Berk 15 Şubat 2010’da tekrar ifadeye çağrıldı ve 10 gün içinde ifade vermeye gelmesi istendi.
Berk eğer 26 Şubat 2010’da Erzurum’a sivil savcıya ifadeye gitmezse hakkında tutuklama kararı çıkarılacaktı.
Bu arada; 16 Şubat 2010 tarihinde aynı soruşturma çerçevesinde Erzincan Başsavcısı İlhan Cihaner makamında gözaltına alındı ve tutuklandı.
Tutuklayan; Berk’i ifadeye çağıran Erzurum Özel Yetkili Ağır Ceza Mahkemesi heyeti.
Sonra ne oldu ?
Ertesi sabah yani 17 Şubat 2010’da HSYK toplandı ve hiçbir gerekçe göstermeden Saldıray Berk’i ifadeye çağıran ve Cihaner’i tutuklayan Erzurum Özel Yetkili Ağır Ceza Mahkemesinin bütün ekibini görevden aldı.
Zamanlamaya dikkat !
Cihaner’in tutuklanmasından 10 saat sonra, 3. Ordu Komutanı Berk’in ifadeye çağırılması ve gitmezse tutuklanacağının açıklanmasından 40 saat sonra.

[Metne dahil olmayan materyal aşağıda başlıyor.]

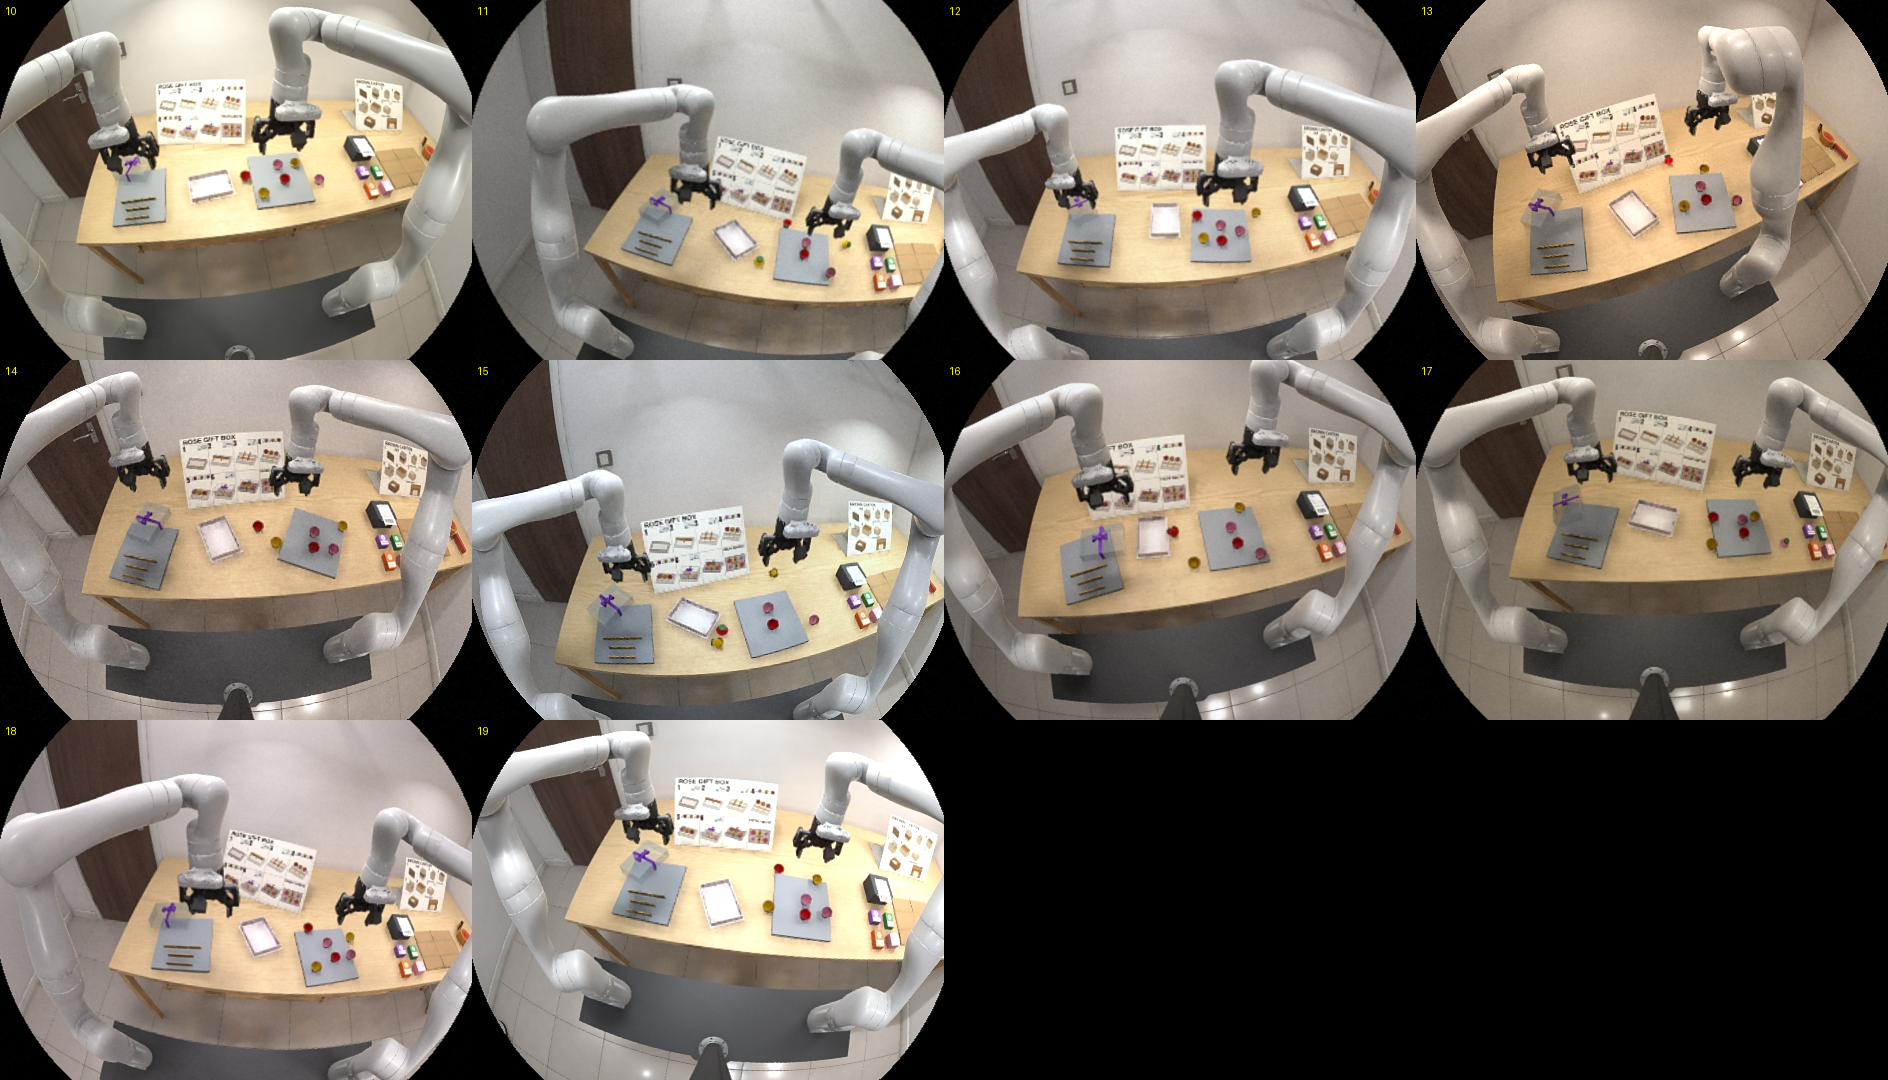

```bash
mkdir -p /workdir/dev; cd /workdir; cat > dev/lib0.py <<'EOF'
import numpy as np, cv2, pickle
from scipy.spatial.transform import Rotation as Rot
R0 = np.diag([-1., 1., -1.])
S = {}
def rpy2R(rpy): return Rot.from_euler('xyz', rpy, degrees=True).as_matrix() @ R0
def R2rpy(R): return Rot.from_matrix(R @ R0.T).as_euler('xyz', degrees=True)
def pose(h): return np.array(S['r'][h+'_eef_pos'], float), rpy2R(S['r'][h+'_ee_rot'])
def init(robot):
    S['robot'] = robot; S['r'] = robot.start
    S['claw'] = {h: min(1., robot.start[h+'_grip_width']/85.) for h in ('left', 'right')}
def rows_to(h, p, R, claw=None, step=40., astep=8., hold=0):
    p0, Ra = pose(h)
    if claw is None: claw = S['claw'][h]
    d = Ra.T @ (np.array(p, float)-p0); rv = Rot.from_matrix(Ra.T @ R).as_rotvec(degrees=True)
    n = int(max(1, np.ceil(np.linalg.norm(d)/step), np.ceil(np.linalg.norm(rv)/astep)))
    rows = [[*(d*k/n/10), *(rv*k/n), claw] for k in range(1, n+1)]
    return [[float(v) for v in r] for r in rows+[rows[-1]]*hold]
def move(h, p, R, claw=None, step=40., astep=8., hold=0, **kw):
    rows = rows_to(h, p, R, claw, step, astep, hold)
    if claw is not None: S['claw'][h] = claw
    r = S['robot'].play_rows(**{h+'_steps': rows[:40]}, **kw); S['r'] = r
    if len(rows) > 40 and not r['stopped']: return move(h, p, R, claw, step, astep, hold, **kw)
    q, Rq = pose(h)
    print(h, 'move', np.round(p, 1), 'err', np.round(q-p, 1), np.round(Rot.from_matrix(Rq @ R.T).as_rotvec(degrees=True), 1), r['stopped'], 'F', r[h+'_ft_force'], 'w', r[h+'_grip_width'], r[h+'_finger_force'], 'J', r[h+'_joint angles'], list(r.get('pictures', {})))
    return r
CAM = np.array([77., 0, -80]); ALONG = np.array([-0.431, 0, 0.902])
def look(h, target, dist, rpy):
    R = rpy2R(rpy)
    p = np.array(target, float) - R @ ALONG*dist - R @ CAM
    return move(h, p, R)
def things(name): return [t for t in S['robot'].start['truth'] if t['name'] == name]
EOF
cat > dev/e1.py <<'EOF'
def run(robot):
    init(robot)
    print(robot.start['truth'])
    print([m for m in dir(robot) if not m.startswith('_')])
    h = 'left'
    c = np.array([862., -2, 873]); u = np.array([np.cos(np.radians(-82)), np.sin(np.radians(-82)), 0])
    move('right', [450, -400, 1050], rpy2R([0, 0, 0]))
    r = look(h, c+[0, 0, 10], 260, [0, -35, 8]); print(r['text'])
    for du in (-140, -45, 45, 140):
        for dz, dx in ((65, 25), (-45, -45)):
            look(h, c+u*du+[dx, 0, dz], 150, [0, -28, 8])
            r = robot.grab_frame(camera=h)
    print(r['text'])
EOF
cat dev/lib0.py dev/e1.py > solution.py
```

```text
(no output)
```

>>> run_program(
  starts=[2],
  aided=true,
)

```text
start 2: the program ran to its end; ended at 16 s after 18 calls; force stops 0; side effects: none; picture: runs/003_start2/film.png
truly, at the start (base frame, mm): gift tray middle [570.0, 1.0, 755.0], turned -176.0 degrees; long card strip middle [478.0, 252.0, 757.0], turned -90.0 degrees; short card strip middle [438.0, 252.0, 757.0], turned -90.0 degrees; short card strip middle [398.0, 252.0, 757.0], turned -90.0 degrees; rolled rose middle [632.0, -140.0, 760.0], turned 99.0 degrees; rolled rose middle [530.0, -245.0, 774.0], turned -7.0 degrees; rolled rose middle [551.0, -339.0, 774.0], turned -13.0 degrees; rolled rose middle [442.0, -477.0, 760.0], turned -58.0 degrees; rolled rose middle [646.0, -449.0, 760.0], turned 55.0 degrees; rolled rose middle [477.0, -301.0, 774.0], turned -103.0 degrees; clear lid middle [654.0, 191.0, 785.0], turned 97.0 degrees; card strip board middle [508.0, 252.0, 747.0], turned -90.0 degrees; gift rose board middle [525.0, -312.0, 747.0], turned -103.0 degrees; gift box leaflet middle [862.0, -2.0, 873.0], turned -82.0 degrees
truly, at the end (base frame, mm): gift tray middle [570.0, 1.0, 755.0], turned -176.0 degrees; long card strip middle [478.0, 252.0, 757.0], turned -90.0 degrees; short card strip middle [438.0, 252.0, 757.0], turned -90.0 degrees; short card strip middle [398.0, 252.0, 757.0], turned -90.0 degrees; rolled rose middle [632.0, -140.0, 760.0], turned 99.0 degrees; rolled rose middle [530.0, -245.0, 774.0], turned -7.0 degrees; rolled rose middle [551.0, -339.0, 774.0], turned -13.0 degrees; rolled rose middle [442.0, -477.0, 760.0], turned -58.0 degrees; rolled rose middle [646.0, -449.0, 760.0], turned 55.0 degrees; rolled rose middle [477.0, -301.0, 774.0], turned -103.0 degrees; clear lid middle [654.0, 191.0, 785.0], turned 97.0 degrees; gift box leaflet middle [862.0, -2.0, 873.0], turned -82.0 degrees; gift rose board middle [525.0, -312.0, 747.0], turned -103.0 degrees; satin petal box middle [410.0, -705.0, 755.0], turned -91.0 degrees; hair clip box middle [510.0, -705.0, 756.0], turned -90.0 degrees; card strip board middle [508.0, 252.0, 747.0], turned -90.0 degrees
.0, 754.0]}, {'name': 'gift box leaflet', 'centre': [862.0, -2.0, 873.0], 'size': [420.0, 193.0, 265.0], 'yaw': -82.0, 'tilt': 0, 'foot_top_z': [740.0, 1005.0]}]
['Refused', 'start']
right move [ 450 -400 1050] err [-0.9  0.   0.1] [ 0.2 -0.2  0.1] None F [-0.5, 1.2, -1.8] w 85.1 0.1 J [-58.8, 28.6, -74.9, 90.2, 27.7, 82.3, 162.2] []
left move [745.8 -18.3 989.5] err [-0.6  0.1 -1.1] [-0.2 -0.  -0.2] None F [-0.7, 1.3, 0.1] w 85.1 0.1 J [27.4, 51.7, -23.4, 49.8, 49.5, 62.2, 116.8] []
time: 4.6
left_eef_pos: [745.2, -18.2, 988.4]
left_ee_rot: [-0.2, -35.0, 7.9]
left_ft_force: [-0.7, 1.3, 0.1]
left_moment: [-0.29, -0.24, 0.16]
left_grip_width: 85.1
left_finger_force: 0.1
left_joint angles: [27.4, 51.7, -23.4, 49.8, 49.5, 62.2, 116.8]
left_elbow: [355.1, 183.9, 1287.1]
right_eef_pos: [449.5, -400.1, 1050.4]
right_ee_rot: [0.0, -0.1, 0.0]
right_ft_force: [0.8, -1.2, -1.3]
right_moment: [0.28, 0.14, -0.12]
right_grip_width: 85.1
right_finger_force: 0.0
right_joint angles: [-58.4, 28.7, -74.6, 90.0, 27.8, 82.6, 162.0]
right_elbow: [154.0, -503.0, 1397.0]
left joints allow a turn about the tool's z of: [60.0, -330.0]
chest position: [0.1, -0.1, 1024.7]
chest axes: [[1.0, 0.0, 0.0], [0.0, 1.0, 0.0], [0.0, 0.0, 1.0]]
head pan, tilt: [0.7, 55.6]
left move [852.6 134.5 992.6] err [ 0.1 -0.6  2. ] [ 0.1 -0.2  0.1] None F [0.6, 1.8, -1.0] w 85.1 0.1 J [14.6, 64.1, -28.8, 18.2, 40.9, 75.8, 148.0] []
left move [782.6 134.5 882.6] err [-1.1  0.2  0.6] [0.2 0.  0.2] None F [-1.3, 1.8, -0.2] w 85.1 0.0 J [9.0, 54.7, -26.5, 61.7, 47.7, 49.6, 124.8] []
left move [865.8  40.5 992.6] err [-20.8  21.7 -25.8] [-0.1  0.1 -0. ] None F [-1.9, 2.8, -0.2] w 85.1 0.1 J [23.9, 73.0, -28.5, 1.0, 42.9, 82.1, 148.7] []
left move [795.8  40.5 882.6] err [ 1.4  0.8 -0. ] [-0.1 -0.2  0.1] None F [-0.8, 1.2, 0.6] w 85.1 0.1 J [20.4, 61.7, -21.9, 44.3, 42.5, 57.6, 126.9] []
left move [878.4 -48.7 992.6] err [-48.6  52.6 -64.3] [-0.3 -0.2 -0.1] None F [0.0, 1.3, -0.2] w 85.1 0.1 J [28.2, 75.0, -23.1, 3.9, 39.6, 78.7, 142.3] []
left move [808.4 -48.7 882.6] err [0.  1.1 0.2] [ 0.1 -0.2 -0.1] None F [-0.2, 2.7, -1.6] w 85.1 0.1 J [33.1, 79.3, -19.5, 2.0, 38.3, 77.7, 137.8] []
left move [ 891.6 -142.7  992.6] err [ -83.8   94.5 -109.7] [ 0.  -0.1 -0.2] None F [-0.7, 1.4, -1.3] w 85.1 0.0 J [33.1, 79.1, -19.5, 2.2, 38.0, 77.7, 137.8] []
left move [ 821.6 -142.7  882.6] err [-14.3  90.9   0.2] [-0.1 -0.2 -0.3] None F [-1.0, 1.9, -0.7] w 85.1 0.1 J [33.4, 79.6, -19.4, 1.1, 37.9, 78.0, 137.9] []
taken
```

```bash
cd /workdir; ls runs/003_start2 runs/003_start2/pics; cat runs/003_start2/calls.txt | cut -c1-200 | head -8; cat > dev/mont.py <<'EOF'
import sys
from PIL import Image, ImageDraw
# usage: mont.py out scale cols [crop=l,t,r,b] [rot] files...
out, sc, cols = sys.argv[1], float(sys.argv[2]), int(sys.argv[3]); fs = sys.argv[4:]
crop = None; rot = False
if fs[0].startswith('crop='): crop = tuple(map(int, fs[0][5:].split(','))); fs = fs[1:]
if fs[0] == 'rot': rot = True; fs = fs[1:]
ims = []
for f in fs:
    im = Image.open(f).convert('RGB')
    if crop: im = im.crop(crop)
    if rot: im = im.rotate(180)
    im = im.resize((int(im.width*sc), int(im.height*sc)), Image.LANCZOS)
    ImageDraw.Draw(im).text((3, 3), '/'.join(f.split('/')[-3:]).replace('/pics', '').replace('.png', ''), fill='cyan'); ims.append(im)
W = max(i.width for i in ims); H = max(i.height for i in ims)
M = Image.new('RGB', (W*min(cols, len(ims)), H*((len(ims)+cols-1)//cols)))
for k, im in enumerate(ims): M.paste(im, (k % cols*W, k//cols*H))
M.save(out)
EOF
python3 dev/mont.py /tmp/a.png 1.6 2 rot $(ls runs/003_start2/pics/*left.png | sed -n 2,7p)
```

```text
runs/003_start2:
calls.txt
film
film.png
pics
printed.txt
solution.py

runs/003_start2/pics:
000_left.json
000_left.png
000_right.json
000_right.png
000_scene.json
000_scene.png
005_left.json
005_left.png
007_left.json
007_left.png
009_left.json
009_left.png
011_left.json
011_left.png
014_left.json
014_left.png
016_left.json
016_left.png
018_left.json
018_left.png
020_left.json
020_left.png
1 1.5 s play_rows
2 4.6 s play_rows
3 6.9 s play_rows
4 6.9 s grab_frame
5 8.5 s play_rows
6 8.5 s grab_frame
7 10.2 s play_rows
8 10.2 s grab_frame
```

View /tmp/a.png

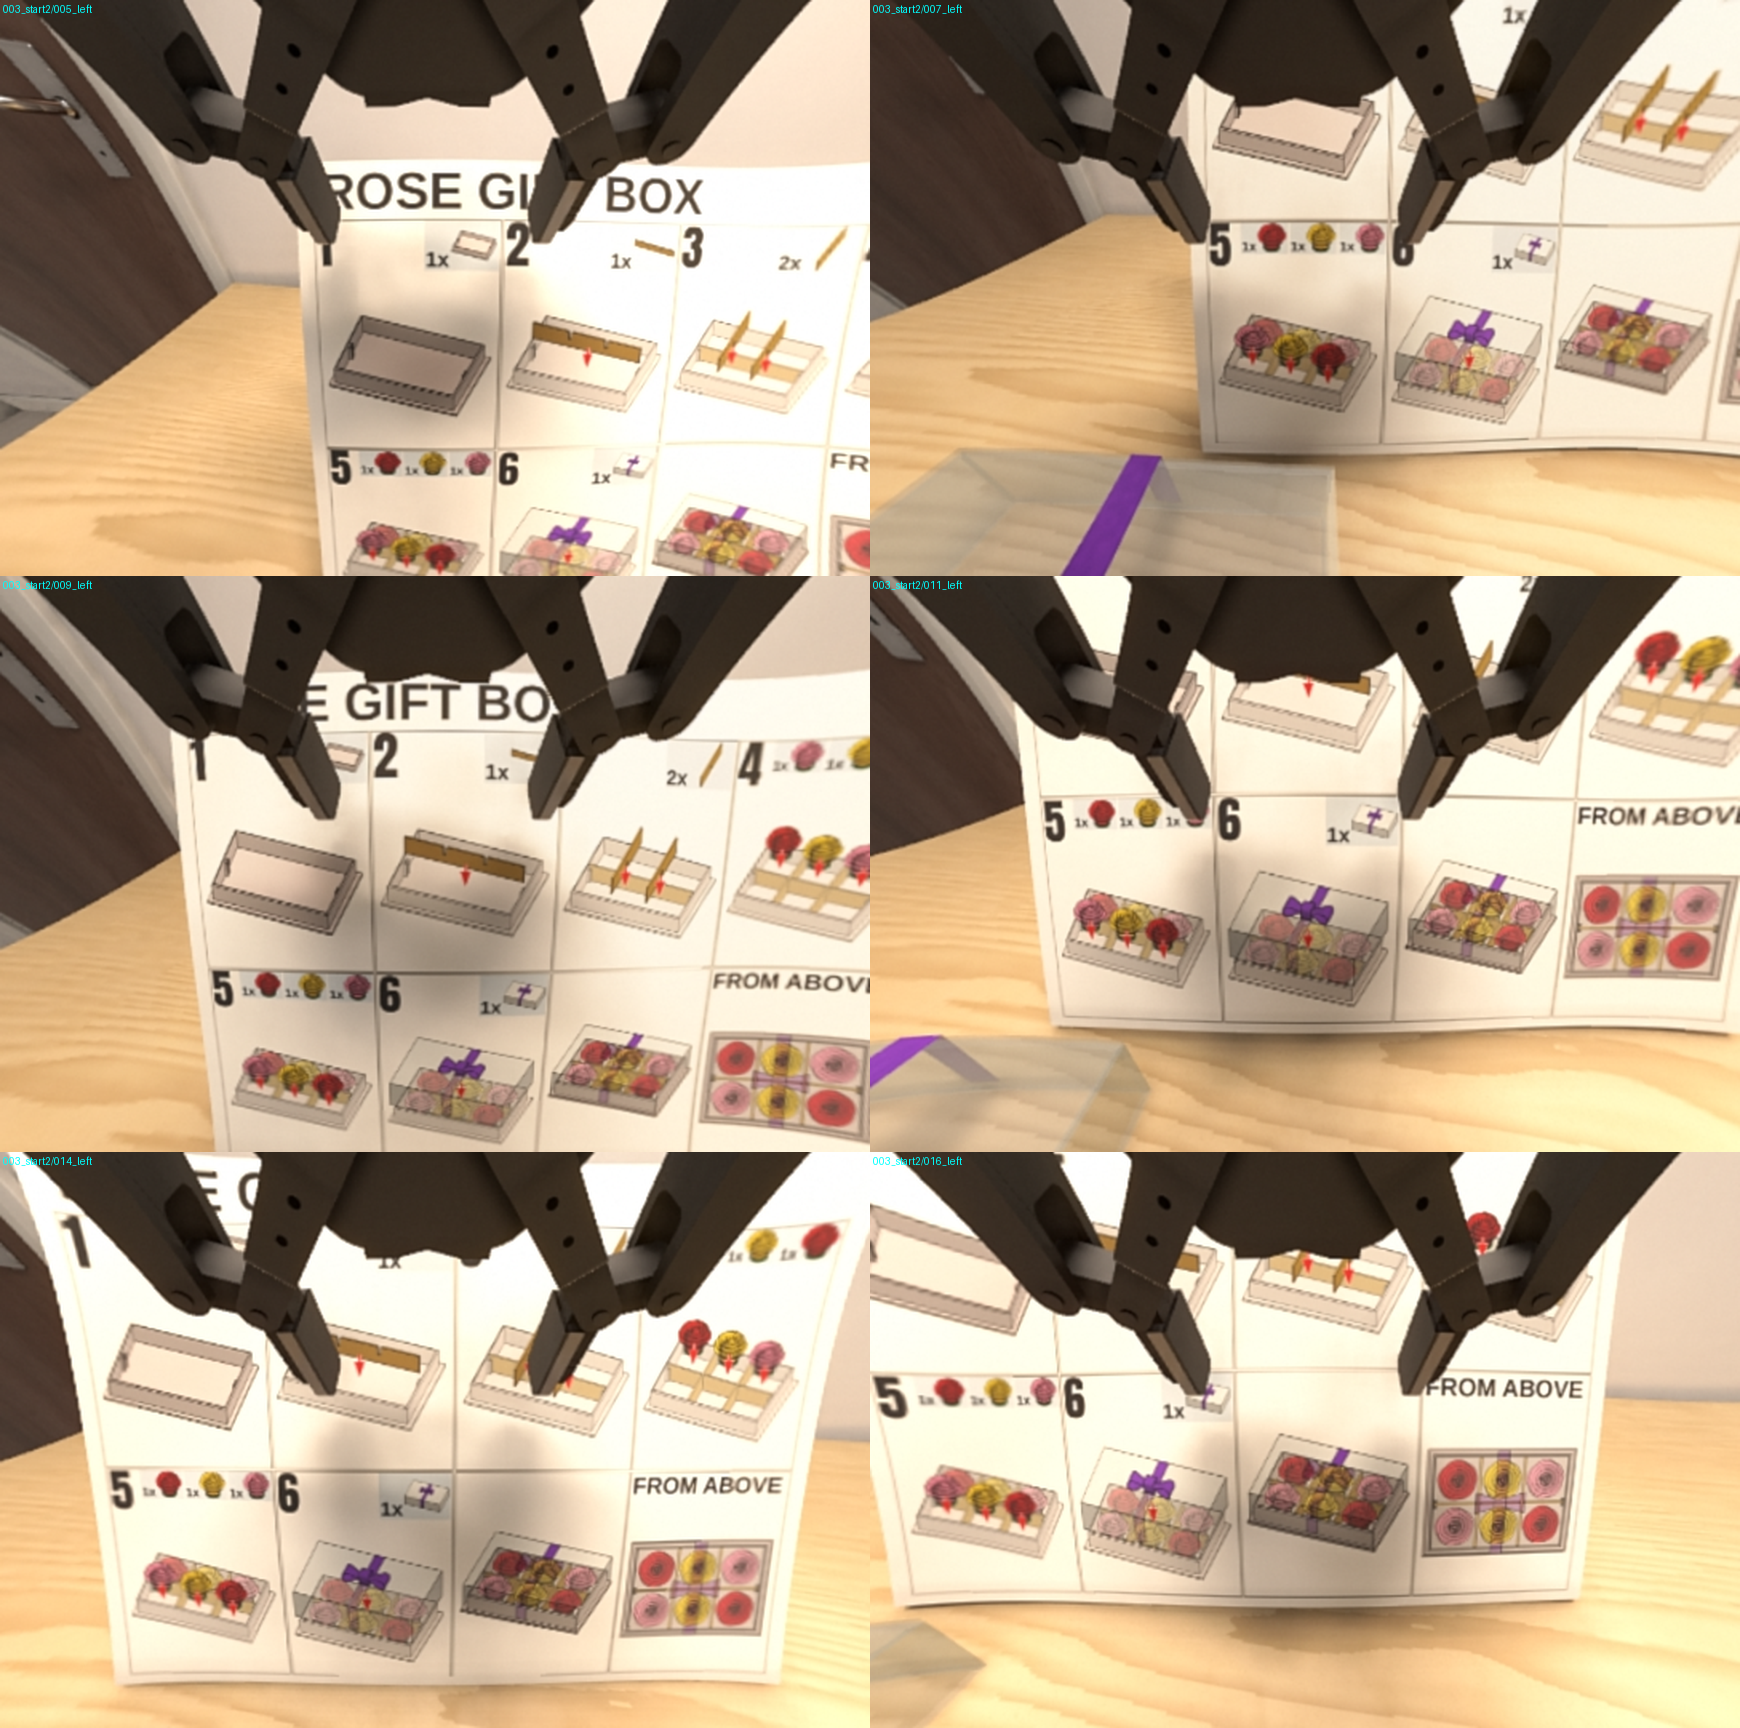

Üstelik bütün mahkeme heyetinin görevden alınmasıyla Orgeneral Berk’in ifadesini alacak mahkemenin içi boşaltılmış oldu.
Balyoz davasında mahkeme başkanının görevden alınmasının zamanlamasını sorgulayanlar, nedense şimdi Erzurum’daki HSYK operasyonunu unutuyorlar.
Üstelik Erzurum’da ne teftiş raporu, ne de bir satır soruşturma vardı.
Oysa görevden alınan Balyoz hakimiyle ilgili ortada disiplin soruşturması raporu var.
Nedense Balyoz bazılarında hafıza kaybı yapmış gibi görünüyor.
Şimdi “zamanlama” çamuruna yatmayın da Paşa Paşa anlatın bakalım neler yaptığınızı.